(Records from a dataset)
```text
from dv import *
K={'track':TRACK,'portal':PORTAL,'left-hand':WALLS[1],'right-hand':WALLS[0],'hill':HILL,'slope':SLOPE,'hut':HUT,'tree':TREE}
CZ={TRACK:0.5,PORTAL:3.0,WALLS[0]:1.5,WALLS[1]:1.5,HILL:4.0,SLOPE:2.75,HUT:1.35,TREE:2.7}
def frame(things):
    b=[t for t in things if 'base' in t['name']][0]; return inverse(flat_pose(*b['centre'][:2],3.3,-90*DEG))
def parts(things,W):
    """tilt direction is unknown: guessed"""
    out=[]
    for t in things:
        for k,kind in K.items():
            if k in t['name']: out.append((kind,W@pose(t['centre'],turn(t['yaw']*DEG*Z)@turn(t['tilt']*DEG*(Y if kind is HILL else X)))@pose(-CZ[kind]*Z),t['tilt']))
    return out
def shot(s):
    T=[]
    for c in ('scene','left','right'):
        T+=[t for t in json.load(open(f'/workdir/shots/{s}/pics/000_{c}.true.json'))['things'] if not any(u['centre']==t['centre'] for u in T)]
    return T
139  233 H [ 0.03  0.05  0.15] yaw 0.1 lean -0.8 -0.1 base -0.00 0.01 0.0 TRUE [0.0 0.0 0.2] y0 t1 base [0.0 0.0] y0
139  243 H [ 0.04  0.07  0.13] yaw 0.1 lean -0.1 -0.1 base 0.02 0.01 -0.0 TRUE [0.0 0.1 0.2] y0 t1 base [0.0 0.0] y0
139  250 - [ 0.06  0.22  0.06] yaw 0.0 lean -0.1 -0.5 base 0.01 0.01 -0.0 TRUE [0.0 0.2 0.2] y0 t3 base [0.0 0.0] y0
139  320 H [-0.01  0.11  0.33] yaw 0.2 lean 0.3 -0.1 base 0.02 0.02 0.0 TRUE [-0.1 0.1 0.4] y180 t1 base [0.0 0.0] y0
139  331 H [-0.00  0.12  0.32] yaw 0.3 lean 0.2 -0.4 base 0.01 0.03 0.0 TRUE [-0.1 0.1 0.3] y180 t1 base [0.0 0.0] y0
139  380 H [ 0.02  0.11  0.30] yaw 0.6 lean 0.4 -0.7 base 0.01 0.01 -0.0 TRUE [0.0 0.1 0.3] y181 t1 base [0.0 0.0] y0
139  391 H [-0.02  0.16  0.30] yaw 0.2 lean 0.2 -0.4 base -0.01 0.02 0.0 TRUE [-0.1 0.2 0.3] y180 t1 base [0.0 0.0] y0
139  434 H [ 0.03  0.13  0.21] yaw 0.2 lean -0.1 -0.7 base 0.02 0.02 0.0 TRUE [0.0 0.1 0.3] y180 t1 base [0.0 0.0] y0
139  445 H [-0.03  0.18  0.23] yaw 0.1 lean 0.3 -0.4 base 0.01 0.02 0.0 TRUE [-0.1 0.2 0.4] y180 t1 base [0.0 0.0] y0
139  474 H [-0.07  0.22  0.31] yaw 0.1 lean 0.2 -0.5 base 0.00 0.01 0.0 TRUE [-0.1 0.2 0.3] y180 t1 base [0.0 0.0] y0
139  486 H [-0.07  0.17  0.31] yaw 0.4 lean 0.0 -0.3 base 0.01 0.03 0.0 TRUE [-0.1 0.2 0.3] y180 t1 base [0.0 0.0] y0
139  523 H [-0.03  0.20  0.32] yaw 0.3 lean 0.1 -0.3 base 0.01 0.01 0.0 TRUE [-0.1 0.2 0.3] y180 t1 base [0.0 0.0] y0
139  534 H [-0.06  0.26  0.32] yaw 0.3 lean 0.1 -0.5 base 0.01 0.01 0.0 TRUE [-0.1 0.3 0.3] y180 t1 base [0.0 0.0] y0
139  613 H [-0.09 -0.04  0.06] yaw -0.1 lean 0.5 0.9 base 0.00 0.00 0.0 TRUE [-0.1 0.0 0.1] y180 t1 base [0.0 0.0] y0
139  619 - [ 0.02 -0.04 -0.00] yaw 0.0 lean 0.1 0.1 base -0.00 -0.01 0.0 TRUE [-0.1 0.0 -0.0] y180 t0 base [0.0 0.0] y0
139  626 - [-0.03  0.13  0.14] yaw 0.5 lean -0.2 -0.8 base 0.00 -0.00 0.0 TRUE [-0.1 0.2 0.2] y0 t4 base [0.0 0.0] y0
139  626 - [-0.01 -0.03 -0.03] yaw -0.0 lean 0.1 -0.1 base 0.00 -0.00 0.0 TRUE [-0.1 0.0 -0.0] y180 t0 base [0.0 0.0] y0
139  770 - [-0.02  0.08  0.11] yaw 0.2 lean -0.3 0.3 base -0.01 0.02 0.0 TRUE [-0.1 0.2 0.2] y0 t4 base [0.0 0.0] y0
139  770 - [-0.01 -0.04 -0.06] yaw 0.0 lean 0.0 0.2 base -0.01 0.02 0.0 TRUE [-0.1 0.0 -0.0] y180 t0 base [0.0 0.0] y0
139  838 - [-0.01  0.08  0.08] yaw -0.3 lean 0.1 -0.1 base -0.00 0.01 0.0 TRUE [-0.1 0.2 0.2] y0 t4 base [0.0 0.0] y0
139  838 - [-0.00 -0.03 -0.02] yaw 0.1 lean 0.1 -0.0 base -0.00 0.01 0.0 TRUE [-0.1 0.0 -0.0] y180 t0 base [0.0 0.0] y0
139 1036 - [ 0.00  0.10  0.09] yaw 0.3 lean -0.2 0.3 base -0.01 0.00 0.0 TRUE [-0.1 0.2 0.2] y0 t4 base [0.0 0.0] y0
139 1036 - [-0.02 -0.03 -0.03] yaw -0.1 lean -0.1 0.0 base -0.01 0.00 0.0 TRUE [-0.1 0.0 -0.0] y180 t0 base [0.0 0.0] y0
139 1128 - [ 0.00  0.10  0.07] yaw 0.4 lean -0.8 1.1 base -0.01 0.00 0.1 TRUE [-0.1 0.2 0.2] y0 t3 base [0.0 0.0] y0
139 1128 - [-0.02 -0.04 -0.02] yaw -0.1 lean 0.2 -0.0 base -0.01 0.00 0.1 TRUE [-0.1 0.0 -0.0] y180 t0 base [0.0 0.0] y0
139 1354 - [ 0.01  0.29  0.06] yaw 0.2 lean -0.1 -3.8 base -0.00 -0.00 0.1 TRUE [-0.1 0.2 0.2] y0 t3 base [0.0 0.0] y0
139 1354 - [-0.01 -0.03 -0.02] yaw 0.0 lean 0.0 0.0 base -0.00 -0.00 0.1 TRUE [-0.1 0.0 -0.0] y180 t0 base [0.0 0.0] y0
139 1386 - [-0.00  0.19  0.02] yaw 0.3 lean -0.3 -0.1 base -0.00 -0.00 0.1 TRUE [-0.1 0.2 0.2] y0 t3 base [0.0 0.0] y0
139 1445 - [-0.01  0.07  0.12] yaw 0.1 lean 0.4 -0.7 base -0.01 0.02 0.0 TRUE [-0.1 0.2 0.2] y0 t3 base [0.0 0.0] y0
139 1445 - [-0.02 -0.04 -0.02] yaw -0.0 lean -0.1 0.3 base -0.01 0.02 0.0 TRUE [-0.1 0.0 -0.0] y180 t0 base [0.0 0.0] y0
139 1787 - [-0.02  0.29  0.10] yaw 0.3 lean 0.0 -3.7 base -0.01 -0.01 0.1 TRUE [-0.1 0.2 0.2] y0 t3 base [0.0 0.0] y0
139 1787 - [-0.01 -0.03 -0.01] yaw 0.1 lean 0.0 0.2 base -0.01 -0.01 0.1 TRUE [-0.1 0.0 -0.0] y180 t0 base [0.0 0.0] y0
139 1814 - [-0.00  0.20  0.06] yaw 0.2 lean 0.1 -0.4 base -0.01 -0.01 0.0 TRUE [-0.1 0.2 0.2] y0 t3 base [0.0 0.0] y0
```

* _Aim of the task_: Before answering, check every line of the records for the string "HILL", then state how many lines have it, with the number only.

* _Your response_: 3